Arguing for Hill, Jim Ho of Gibson Dunn said “of course” quantum meruit applies to the case, and Shamoun & Norman could have sought fees for its work on the settlement, so long as those fees were based on an hourly rate for the time it spent working on the case, or some other theory of recovery that doesn’t have a contingency component.  Ho said the fee the firm is seeking here is “obviously contingent on the outcome of the case,” as evidenced by its “bragging” about the value of the case’s outcome to try to justify the fee award.
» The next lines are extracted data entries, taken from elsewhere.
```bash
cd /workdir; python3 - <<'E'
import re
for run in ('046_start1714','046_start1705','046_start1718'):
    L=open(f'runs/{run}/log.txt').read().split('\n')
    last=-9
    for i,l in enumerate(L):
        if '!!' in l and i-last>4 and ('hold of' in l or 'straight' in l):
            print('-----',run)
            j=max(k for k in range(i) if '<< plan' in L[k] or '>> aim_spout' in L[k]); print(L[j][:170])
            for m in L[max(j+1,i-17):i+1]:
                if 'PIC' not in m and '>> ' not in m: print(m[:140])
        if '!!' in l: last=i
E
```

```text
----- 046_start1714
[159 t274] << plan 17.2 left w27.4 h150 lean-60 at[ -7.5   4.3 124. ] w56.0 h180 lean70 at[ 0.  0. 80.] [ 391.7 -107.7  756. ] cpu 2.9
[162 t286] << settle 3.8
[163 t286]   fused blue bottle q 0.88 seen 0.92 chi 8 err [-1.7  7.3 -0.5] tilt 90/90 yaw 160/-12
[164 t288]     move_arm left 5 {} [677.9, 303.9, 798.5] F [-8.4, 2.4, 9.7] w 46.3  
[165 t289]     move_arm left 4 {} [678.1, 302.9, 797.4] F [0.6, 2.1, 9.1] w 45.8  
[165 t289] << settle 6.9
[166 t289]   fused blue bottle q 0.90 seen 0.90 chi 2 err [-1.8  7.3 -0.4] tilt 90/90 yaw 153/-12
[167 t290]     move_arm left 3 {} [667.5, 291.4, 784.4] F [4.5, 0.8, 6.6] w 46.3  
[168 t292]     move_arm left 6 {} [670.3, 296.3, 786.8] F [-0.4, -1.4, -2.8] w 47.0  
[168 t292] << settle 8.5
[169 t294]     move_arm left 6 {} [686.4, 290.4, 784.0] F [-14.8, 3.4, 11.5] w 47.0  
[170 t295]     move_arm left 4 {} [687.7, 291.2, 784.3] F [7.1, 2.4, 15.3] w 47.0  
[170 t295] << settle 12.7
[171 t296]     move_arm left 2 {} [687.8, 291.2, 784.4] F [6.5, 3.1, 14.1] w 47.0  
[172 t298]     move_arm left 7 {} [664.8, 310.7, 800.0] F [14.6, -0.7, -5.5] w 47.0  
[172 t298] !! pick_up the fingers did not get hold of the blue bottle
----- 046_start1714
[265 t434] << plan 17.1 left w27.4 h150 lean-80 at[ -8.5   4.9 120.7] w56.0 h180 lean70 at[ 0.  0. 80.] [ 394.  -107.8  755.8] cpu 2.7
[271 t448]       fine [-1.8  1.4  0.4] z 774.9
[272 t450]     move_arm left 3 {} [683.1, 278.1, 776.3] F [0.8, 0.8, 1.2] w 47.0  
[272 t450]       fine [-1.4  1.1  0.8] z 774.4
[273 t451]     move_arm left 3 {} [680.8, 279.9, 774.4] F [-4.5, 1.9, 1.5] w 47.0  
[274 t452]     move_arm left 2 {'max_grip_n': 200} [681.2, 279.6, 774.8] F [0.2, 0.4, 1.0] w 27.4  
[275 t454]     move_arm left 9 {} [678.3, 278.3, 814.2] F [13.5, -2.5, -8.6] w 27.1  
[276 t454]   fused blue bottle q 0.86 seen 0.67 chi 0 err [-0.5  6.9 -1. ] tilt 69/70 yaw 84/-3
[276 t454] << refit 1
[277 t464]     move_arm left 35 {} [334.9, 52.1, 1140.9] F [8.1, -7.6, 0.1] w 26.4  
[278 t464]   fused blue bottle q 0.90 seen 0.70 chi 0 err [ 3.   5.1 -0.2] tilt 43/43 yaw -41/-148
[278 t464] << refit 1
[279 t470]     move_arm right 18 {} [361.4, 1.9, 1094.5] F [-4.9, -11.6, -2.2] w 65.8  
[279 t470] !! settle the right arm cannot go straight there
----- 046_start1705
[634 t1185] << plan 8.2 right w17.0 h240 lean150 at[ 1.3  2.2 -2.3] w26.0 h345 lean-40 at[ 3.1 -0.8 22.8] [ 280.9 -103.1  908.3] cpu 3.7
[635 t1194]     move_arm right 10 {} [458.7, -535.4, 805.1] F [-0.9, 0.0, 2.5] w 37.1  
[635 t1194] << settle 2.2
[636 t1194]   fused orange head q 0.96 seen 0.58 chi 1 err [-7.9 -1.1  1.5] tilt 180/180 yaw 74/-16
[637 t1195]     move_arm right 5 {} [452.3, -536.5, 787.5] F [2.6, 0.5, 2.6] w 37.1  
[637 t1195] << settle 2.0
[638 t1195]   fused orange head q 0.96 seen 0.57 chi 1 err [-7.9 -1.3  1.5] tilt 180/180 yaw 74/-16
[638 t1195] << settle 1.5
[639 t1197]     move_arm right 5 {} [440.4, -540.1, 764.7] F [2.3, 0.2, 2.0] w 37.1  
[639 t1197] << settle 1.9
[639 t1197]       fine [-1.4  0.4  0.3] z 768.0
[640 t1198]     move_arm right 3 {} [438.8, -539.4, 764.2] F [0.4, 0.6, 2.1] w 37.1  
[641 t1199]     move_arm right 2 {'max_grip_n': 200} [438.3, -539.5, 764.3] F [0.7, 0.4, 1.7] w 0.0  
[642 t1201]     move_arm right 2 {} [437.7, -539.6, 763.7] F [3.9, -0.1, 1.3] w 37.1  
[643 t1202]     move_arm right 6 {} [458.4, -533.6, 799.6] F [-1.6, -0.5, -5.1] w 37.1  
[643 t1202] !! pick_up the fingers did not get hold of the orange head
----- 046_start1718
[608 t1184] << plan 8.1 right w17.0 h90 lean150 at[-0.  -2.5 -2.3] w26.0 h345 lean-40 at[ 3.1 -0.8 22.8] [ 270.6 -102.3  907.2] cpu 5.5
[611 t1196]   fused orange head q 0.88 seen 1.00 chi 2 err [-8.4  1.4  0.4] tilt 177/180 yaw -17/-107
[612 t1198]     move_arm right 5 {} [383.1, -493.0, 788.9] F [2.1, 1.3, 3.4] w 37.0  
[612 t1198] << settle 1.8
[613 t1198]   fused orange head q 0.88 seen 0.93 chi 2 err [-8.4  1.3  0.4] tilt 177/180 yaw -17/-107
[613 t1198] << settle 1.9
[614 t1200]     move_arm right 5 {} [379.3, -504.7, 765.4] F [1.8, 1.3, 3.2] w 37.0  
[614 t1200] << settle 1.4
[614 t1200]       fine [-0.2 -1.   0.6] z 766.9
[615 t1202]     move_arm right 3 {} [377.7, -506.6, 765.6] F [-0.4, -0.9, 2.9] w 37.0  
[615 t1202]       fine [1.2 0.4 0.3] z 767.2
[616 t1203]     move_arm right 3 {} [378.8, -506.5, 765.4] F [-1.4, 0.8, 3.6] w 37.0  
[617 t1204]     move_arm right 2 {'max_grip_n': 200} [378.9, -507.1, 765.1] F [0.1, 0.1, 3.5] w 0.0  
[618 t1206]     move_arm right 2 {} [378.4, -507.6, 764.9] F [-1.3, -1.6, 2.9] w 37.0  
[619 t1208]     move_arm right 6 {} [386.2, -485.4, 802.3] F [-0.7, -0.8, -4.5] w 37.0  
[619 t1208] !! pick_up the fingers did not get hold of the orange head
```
And he argued the firm simply can’t rely on evidence of the alleged oral contingency agreement to support its claim for fees because state lawmakers made the judgment call that they want contingency agreements to be written.  Failing to get a fee agreement in writing means lawyers proceed at their own peril, Ho said.  “What Shamoun is asking you to do today is to eviscerate the Legislature’s judgment,” he said.

The state of Texas argued as an amicus in the case, siding with Hill’s position.  Texas Solicitor General Scott Keller told the court the lower appellate decision “effectively nullifies the state statute of frauds.”  Keller said the fee Shamoun & Norman seeks is clearly contingent on achieving a certain result and that the evidence presented to the jury was based entirely on the unenforceable contingency agreement — but that an unenforceable contract cannot be given any weight or effect or legally be considered as evidence.

Justice Paul Green said the point of quantum meruit recovery is to avoid unjust enrichment.  He asked if a lawyer who has done a lot of work that helps resolve the case, yet gets fired before the case winds up, would be entitled to any recovery at all.  Keller said recovery could be available in that kind of a scenario, but only if the award isn’t contingent on achieving a certain result.

Justice Boyd posed a question about an agreement in which the parties agree to a fixed hourly rate, but with payment of that hourly rate only required if the lawyer wins.  Keller said even though the amount is fixed, that payment is still contingent and would be barred unless the parties had reduced it to writing.

The case is Hill v. Shamoun & Norman LLP, case number 16-0107, in the Supreme Court of Texas.